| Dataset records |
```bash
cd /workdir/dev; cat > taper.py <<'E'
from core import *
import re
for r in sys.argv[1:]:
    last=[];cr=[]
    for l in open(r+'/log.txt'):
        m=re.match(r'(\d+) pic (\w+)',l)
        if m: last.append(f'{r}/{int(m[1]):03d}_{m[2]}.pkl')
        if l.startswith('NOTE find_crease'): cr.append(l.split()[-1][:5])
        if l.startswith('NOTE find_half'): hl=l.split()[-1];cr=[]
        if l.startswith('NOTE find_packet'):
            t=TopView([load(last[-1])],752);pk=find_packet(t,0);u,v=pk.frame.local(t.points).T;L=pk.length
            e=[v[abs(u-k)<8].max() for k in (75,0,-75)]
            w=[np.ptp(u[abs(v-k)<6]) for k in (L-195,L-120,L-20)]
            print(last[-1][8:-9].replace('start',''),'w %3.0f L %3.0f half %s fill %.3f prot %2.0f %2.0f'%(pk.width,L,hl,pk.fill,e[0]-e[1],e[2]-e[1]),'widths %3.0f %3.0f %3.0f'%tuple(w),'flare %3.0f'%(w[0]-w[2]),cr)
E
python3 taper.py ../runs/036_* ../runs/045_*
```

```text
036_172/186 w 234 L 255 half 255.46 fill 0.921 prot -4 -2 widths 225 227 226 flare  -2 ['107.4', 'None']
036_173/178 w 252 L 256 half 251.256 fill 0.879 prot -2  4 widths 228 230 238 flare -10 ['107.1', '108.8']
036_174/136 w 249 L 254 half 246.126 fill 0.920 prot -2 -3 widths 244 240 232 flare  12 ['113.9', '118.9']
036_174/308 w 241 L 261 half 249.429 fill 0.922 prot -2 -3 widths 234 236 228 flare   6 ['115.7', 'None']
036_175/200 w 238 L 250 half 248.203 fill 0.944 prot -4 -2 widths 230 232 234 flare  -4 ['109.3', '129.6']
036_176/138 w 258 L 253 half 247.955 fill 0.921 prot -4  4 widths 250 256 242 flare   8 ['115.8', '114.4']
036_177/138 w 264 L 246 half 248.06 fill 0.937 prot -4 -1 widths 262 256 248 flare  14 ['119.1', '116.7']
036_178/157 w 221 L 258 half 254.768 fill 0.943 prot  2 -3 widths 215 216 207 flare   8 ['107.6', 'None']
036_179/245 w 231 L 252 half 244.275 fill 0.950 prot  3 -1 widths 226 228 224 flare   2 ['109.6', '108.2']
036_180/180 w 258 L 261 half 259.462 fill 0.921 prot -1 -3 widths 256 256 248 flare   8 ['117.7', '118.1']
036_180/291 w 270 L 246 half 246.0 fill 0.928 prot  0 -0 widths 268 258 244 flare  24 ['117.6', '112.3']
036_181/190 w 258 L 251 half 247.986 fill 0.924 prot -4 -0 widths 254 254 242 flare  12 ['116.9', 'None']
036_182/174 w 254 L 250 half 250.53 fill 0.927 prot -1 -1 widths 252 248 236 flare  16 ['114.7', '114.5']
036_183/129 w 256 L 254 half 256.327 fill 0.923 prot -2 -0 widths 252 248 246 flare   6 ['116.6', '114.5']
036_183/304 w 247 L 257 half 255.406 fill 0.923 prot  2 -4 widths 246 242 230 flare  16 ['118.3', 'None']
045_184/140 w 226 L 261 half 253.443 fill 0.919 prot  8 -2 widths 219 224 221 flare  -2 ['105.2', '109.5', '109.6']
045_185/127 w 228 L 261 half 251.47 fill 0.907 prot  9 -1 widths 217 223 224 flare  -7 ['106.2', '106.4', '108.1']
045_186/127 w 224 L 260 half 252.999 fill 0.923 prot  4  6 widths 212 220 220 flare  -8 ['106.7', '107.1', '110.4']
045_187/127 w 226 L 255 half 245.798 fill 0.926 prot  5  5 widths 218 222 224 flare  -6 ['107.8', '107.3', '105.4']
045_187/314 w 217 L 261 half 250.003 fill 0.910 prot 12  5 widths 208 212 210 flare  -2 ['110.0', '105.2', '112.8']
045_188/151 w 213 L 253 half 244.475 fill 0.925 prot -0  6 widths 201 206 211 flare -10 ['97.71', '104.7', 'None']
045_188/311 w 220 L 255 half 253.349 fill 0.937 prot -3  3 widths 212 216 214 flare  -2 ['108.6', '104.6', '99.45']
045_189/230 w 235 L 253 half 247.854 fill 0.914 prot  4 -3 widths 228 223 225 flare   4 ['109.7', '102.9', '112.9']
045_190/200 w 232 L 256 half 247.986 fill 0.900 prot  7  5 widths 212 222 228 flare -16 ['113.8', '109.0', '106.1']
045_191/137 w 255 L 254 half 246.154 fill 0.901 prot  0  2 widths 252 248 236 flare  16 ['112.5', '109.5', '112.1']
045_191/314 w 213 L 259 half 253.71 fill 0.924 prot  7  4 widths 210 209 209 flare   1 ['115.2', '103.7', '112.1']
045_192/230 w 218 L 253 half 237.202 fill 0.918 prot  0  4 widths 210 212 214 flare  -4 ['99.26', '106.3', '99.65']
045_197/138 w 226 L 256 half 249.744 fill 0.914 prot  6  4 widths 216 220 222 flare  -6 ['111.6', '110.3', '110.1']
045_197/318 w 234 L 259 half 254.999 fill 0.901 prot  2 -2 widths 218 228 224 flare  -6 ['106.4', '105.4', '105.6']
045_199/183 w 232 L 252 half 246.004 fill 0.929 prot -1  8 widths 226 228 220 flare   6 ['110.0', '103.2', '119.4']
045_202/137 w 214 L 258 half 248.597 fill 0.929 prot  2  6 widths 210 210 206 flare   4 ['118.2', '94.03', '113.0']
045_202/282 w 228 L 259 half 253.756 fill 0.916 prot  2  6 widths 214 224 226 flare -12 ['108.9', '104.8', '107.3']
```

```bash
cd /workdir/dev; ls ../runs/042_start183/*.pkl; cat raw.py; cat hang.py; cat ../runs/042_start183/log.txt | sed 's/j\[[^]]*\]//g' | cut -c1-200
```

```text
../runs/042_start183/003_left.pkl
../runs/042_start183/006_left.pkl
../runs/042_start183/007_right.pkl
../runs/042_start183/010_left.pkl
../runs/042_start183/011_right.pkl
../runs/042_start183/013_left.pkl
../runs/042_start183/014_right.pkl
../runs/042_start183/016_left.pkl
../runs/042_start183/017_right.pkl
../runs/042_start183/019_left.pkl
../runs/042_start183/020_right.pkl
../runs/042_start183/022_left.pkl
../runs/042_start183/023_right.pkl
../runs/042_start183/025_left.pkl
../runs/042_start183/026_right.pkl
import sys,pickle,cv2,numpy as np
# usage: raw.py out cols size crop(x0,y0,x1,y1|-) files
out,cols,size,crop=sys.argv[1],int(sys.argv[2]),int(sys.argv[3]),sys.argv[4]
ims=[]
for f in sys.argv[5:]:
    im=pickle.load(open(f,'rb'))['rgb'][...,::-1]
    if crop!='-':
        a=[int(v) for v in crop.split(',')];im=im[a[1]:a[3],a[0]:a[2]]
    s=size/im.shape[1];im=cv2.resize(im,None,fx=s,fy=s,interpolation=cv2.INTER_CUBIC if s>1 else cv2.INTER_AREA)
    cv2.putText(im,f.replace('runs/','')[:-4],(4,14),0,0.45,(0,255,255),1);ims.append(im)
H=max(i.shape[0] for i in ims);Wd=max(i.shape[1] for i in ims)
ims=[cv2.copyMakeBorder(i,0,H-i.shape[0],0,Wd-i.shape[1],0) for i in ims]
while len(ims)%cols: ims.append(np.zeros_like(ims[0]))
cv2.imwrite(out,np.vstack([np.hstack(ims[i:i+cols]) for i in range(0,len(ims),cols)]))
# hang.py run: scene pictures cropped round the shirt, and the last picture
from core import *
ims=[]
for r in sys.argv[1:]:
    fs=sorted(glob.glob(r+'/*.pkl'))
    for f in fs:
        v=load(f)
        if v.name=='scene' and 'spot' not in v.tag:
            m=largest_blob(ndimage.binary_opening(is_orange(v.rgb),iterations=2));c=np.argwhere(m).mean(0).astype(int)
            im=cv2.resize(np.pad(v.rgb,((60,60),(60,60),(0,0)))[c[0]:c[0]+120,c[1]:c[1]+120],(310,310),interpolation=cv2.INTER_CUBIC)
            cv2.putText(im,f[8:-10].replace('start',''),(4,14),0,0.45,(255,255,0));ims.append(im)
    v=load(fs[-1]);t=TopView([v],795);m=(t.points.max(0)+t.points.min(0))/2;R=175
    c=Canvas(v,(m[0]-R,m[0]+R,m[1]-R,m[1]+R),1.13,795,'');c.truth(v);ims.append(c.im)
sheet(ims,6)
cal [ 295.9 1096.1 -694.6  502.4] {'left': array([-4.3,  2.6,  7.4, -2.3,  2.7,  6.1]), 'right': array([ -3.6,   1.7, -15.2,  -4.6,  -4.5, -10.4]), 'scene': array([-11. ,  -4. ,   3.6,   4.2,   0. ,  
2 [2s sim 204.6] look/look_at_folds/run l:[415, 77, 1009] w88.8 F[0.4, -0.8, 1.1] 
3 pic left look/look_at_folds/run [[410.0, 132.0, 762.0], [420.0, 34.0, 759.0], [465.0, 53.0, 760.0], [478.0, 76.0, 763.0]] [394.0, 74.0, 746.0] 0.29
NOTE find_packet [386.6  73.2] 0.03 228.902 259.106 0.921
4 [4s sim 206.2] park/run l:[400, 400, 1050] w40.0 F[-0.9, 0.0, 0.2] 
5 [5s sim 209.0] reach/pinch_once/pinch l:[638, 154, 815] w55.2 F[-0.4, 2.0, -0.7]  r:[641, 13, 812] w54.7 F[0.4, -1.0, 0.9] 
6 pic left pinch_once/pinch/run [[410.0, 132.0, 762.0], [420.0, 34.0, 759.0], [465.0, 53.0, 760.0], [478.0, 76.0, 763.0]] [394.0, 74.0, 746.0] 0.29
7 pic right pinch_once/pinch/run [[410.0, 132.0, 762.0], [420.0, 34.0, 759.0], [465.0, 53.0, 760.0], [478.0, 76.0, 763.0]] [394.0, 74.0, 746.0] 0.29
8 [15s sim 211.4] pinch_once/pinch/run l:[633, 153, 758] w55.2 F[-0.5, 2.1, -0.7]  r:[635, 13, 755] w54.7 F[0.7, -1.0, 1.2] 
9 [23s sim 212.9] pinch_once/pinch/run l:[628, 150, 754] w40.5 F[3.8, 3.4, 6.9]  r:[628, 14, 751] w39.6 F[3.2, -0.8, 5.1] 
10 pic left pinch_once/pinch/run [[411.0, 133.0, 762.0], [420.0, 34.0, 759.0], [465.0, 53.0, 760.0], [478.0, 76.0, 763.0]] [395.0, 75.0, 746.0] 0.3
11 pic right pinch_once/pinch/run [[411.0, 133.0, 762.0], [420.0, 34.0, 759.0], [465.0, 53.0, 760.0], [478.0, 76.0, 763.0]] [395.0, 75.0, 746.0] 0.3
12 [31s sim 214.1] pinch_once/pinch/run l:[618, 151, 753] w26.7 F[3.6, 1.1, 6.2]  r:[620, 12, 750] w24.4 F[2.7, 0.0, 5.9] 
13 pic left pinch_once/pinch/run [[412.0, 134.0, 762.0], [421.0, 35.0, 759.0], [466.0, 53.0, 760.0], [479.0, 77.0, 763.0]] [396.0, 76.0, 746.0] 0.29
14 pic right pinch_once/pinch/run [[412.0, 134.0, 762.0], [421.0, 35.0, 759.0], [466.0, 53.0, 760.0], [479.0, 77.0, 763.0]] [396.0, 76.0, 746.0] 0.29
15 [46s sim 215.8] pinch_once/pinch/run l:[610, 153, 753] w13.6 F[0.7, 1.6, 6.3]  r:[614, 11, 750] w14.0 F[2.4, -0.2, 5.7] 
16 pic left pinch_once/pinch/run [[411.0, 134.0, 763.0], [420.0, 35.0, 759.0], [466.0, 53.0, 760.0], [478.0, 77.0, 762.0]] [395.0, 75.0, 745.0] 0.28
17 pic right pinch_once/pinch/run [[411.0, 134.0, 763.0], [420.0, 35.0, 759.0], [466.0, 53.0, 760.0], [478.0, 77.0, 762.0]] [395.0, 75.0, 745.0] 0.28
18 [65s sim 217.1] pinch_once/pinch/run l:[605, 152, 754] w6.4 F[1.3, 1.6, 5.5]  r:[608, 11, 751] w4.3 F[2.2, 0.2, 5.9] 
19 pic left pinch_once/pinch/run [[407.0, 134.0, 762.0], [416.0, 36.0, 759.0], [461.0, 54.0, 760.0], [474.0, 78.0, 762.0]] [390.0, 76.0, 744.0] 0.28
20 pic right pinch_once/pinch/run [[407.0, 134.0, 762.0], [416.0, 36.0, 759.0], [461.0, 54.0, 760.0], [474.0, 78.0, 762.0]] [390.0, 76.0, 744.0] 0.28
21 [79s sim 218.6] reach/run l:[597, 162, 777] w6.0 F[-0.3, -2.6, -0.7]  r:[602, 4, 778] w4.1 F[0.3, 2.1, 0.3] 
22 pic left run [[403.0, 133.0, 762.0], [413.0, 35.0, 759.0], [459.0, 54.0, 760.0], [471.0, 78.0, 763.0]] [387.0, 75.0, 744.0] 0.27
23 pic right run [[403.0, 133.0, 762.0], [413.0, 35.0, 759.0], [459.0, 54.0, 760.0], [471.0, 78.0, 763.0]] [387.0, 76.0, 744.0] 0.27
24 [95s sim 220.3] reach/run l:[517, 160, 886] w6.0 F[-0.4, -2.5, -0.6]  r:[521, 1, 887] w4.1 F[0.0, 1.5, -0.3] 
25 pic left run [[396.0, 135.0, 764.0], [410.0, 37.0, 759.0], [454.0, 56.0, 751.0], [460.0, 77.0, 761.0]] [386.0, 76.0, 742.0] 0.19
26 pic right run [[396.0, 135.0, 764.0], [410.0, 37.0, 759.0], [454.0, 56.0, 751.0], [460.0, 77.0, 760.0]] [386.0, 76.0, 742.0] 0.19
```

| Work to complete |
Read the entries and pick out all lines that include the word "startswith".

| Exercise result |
        if l.startswith('NOTE find_crease'): cr.append(l.split()[-1][:5])
        if l.startswith('NOTE find_half'): hl=l.split()[-1];cr=[]
        if l.startswith('NOTE find_packet'):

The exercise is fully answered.